In the opinion of Setser, to meet a portion of this need, the IMF should authorize a one-time increase in the world's foreign exchange reserves. A so-called Special Drawing Rights (SDR) allocation would distribute the IMF's internal currency-the SDR-to all countries in proportion to their existing IMF contributions. (SDR could then be exchanged for hard currency reserves, be they dollars or euros.)
"The IMF authorized a $250 billion SDR allocation in 2009. But now, in the face of what is in many ways a bigger shock, the IMF hasn't pushed to make use of this mechanism, seemingly for fear of offending the administration of U.S. President Donald Trump.
"The IMF shouldn't risk being hamstrung by a US veto of the SDR allocation, however.
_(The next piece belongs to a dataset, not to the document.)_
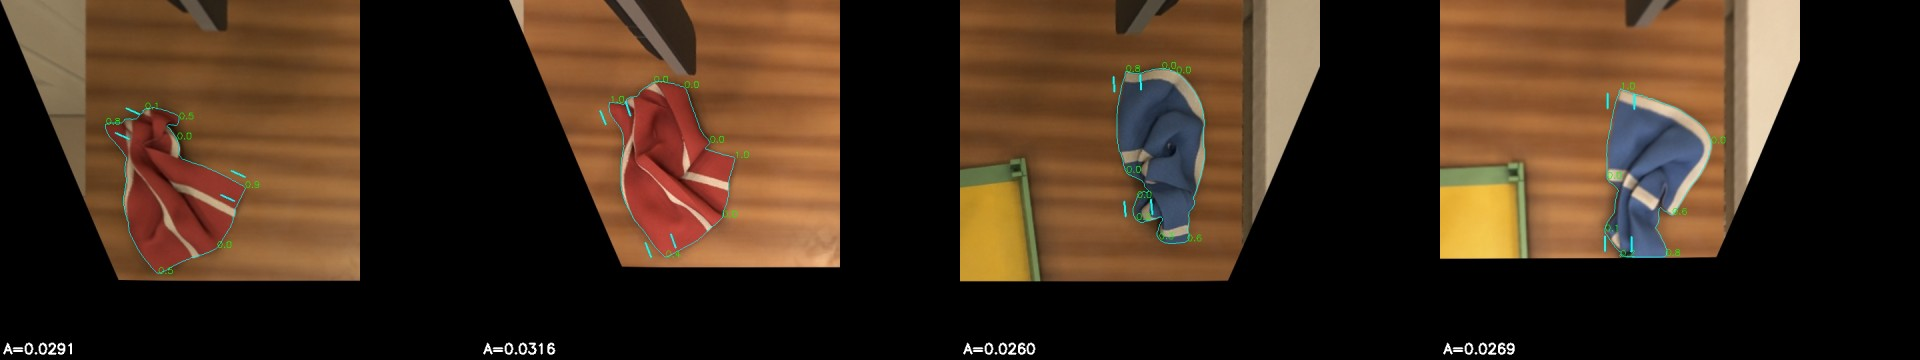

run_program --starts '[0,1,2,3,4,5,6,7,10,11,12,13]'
It needs to find more creative ways to put more of its $1 trillion balance sheet to work. Specifically, the IMF should create a new instrument that would help countries cover the cost of emergency public health measures for the duration of the pandemic. This instrument should be designed to appeal to a broad range of countries that previously had sustained access to private-market financing. And unlike the IMF's Short-Term Liquidity Line, this instrument should be designed so that countries have five or more years to repay the funds. It is in everyone's interest for countries to borrow more so that they can spend more to fight the pandemic. This new special instrument should reflect that reality."
Setser says that many countries need a new long-term source of financing to make up for the private financing that has vanished and so long as the IMF limits the amount of pandemic financing to a portion of countries' 2020 fiscal deficits, the risks associated with a one-time broad increase in lending to emerging-market countries would be manageable.